La maderación, gran dama de alta belleza, estorba e impide llegar al mayor número posible de personas; es un lastre para la eficacia. Algún conocido, en un momento dado se atrevía a decir: “Sin contundencia, no te escuchan”. Tenemos excelentes parlamentarios que explican sus ideas de forma educada y, por ello, no encuentran ecos en los medios. Así, hasta es posible que alguna vez que otra, nuestras tertulias veraniegas, en momentos claves, puedan llegar al nivel del ambientazo del Congreso. Comprendemos la preocupación por captar la atención en este oleaje de pasiones. Pero la eficacia no es el único valor que importa en la comunicación. Verdad, calma, integridad y buena fe lo resumen todo.
Un contraejemplo, casi diría una fe ancestral, en la palabra, decía en una entrevista: “Creo que es muy importante cómo se dicen las cosas.
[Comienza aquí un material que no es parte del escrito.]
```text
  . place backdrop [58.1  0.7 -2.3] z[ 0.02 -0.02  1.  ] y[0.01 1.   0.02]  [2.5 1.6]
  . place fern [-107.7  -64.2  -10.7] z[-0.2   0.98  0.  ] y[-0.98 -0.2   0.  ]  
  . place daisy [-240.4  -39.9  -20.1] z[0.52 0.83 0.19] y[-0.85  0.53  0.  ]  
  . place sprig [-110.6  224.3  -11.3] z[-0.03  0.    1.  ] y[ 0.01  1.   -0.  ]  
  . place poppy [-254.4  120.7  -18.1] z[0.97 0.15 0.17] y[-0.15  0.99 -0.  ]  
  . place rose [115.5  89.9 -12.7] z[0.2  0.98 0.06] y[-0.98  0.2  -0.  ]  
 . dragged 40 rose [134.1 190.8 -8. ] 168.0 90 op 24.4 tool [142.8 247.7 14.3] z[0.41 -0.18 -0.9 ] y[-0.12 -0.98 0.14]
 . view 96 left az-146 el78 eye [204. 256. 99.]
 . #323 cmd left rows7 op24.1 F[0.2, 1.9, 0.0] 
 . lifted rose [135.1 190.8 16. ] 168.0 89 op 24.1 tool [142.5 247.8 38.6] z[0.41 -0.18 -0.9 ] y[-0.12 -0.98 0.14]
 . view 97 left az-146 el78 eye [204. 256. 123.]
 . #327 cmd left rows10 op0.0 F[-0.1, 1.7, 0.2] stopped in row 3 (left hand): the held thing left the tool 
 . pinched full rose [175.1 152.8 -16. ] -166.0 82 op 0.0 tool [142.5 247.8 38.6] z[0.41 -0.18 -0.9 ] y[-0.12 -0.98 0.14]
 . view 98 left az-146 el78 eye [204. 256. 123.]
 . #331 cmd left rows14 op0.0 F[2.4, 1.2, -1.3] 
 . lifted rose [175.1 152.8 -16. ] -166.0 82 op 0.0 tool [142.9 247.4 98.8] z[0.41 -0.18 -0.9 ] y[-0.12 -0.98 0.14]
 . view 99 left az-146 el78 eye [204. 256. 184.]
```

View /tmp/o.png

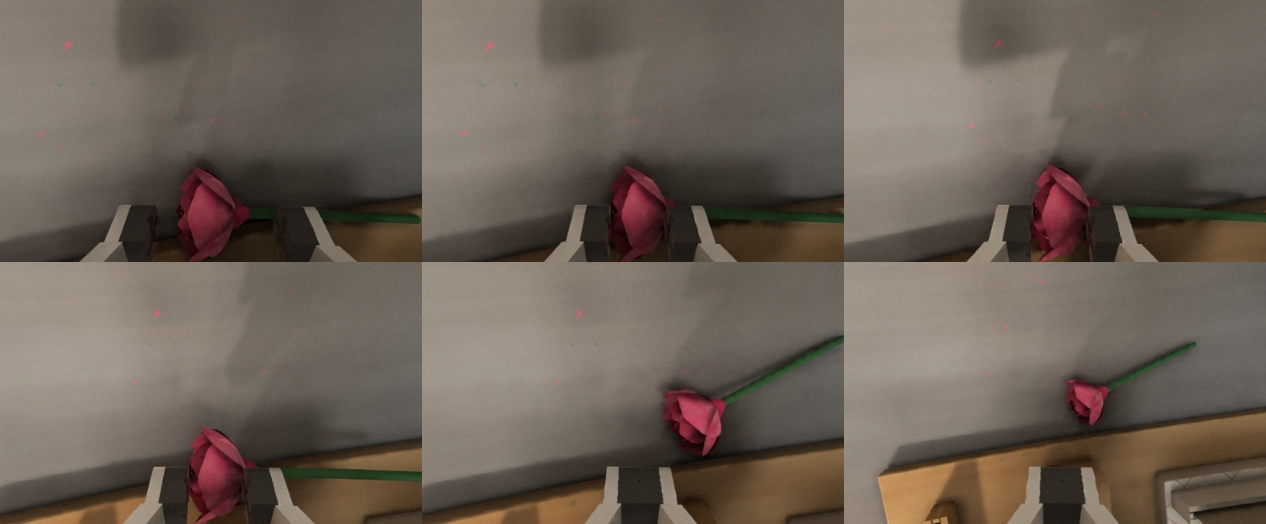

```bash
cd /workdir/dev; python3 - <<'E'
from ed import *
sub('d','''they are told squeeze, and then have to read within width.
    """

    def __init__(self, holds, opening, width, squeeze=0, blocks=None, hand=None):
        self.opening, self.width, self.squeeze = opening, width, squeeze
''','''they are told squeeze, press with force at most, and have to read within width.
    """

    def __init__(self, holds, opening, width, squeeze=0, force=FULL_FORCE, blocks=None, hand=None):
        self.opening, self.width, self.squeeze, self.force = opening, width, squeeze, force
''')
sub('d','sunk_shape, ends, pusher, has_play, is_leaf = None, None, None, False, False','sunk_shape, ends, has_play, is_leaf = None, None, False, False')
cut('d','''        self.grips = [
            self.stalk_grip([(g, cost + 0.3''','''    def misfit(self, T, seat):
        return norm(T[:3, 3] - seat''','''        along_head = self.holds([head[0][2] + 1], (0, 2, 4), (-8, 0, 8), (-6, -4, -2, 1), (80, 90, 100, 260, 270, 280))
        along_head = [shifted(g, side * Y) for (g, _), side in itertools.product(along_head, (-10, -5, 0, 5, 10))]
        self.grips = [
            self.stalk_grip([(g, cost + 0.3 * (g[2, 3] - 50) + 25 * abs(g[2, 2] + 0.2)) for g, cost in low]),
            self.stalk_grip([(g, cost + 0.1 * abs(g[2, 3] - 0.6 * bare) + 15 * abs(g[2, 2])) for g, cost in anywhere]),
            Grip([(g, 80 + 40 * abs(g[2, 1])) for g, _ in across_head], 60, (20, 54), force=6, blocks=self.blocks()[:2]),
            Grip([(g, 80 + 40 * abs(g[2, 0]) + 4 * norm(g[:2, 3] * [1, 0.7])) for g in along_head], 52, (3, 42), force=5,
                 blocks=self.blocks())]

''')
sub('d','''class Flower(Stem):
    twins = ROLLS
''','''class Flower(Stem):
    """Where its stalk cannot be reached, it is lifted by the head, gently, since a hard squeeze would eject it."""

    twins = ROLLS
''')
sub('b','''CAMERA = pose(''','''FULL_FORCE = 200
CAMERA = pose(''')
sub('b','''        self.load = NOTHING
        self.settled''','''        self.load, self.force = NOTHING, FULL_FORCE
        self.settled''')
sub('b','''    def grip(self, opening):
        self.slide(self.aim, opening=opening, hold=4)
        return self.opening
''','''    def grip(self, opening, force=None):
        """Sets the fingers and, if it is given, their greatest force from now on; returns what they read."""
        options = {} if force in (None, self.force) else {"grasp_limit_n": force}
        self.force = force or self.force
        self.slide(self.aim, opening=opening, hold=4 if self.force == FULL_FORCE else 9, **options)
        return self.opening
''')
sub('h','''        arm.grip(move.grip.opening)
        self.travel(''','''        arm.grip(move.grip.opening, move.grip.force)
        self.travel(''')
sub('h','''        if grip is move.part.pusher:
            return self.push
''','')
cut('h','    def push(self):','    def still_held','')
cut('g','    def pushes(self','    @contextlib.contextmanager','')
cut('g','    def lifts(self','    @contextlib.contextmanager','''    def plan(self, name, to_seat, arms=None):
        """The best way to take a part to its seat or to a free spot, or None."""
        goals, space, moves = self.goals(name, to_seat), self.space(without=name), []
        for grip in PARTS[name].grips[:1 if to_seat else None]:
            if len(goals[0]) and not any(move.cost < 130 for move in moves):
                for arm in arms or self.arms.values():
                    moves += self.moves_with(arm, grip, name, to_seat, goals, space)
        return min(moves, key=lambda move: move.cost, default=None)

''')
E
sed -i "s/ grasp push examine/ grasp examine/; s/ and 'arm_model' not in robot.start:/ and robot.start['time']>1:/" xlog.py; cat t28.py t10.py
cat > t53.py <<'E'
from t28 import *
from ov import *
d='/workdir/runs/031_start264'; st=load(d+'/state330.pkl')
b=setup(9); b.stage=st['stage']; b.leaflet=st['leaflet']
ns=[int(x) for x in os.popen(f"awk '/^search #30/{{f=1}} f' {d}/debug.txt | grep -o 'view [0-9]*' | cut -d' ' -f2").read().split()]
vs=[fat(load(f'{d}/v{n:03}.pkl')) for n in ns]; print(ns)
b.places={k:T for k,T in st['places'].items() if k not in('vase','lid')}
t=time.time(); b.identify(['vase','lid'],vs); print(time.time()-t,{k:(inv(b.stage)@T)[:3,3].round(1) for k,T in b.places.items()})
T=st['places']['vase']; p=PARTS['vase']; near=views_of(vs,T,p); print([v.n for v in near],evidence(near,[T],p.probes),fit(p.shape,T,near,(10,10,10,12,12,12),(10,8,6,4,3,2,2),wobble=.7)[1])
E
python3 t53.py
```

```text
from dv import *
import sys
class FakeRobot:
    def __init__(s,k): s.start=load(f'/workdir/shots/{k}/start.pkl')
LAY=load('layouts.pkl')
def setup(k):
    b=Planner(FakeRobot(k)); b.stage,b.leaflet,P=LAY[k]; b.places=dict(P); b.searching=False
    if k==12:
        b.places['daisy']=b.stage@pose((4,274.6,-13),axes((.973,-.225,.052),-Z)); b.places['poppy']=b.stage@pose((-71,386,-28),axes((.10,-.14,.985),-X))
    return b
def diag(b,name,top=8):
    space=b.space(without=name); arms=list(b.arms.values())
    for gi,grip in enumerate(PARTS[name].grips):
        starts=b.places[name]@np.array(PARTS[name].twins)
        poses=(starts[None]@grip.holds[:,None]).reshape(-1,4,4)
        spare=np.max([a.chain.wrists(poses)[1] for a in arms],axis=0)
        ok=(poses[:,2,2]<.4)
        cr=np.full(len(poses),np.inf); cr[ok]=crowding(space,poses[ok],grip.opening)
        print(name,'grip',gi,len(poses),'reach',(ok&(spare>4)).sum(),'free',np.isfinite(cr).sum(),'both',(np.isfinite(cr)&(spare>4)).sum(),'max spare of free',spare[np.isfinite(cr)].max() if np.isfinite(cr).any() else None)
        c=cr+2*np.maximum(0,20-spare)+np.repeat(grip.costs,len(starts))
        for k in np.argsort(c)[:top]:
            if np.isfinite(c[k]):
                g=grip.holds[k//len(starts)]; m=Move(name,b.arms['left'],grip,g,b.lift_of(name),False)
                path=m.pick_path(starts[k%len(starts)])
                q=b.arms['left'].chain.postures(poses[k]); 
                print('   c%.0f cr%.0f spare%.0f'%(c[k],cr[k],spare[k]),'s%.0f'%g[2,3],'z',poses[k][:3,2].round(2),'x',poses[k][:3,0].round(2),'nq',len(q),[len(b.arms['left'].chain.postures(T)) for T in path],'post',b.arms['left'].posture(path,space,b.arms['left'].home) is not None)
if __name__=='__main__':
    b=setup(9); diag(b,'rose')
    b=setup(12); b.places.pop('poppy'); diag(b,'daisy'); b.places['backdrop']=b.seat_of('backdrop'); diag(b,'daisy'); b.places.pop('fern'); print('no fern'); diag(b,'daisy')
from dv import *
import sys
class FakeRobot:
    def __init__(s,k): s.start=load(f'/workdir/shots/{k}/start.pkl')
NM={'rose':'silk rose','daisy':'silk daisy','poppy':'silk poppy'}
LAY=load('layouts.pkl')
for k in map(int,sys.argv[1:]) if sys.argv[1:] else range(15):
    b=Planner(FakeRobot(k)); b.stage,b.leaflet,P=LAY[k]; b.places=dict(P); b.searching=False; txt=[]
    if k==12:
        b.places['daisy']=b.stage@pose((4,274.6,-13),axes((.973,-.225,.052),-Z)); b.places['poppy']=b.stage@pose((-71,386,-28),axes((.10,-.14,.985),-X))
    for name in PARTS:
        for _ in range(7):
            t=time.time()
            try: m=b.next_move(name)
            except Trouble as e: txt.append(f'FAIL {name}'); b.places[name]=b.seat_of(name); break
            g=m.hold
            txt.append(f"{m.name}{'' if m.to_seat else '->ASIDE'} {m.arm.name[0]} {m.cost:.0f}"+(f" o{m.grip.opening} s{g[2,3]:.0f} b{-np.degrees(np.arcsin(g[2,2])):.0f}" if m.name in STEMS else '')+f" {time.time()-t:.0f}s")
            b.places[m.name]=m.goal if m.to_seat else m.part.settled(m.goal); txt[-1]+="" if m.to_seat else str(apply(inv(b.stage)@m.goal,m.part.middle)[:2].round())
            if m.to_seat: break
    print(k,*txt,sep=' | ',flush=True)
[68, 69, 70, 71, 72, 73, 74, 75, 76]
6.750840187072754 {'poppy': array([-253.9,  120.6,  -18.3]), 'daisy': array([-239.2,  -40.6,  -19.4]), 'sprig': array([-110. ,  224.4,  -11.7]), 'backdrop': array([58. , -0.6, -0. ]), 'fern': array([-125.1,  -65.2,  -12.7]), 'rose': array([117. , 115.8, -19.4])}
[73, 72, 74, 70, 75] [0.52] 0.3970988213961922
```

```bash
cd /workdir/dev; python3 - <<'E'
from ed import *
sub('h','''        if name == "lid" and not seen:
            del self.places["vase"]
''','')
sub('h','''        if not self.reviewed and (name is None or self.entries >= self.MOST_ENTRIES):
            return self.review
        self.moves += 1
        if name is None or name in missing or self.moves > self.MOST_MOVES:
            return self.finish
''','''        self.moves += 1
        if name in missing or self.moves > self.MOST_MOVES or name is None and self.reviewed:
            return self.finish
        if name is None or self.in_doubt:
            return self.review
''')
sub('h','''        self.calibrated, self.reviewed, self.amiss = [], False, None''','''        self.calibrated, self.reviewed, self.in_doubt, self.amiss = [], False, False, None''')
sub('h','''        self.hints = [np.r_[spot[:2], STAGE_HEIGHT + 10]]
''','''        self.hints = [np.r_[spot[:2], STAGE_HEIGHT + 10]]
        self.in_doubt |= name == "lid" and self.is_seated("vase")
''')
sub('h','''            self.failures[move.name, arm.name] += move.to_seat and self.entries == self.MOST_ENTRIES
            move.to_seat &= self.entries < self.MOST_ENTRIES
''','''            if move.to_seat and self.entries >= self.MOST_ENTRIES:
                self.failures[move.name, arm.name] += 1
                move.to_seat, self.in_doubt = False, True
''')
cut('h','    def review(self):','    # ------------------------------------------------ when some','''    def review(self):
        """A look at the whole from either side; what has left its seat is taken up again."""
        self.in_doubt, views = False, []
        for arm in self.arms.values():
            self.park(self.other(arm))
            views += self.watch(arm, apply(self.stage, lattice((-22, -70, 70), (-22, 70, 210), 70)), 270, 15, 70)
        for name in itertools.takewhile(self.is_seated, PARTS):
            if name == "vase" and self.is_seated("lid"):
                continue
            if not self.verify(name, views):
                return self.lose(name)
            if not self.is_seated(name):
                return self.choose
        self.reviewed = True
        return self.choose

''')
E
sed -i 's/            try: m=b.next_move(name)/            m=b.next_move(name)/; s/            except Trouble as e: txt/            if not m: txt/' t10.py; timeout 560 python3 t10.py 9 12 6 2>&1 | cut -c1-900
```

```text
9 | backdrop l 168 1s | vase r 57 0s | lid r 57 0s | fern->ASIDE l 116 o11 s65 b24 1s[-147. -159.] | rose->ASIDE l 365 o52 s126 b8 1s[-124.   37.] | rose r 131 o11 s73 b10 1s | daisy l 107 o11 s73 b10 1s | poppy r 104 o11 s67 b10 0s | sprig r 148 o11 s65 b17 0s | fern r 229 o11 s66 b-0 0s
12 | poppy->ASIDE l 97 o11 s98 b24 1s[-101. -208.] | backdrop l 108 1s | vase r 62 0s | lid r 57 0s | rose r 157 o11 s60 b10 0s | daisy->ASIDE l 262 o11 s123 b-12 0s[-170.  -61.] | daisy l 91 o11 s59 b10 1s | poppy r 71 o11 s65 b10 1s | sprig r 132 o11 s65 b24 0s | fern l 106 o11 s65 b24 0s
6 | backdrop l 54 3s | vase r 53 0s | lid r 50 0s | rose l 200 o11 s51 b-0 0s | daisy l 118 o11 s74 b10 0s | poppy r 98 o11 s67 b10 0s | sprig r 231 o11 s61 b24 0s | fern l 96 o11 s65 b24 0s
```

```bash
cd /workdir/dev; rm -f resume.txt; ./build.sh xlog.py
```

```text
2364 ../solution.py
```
El problema no es tanto las opiniones, sino la manera muchas veces agresiva y violenta con la que se utiliza el lenguaje (….) He intentado hacer de esa reflexión una divisa: el cuidado, el respeto al que me habla, la elección cuidada de las palabras para que no exista agresividad”. Y, con visible optimismo, añadiría: “Esa forma de respetar a quien nos dirige la palabra al final acaba siendo más contagiosa de lo que creemos”.
He escuchado a ciertos buenos lectores, los que leyeron El infinito en un junco que hallaron alivio para su dolor en este grandioso libro. La escritora confesaría que lo escribió en un período muy duro, mientras cuidaba a su hijo enfermo “precisamente para centrar la atención en otra cosa, para pensar en algo luminoso que le alegrase a sobrellevar tal situación". Escribía de una manera terapéutica. Y quizá por eso el libro puede tener ese mismo fin.
Una buena amiga me regalaría una perla como la siguiente: “Mi abuelo paterno decía una frase que se me ha quedado marcada. “El bien no se nota”. Era una persona cuidadora, evitaba el daño a los otros, aunque ellos no lo llegaran a notar. Seguía comentando: “El mal es ruidoso, el bien no se nota porque no chirría”. Ahora hay mucha gente que hace el bien que no suena, sin duda alguna, y quizá, en todas las esquinas del presente verano, tendríamos que mirar alrededor para observar cuántos están haciendo esfuerzos para que todo funcione ante la barbarie que tenemos encima.
Nunca es tarde. Feliz Verano.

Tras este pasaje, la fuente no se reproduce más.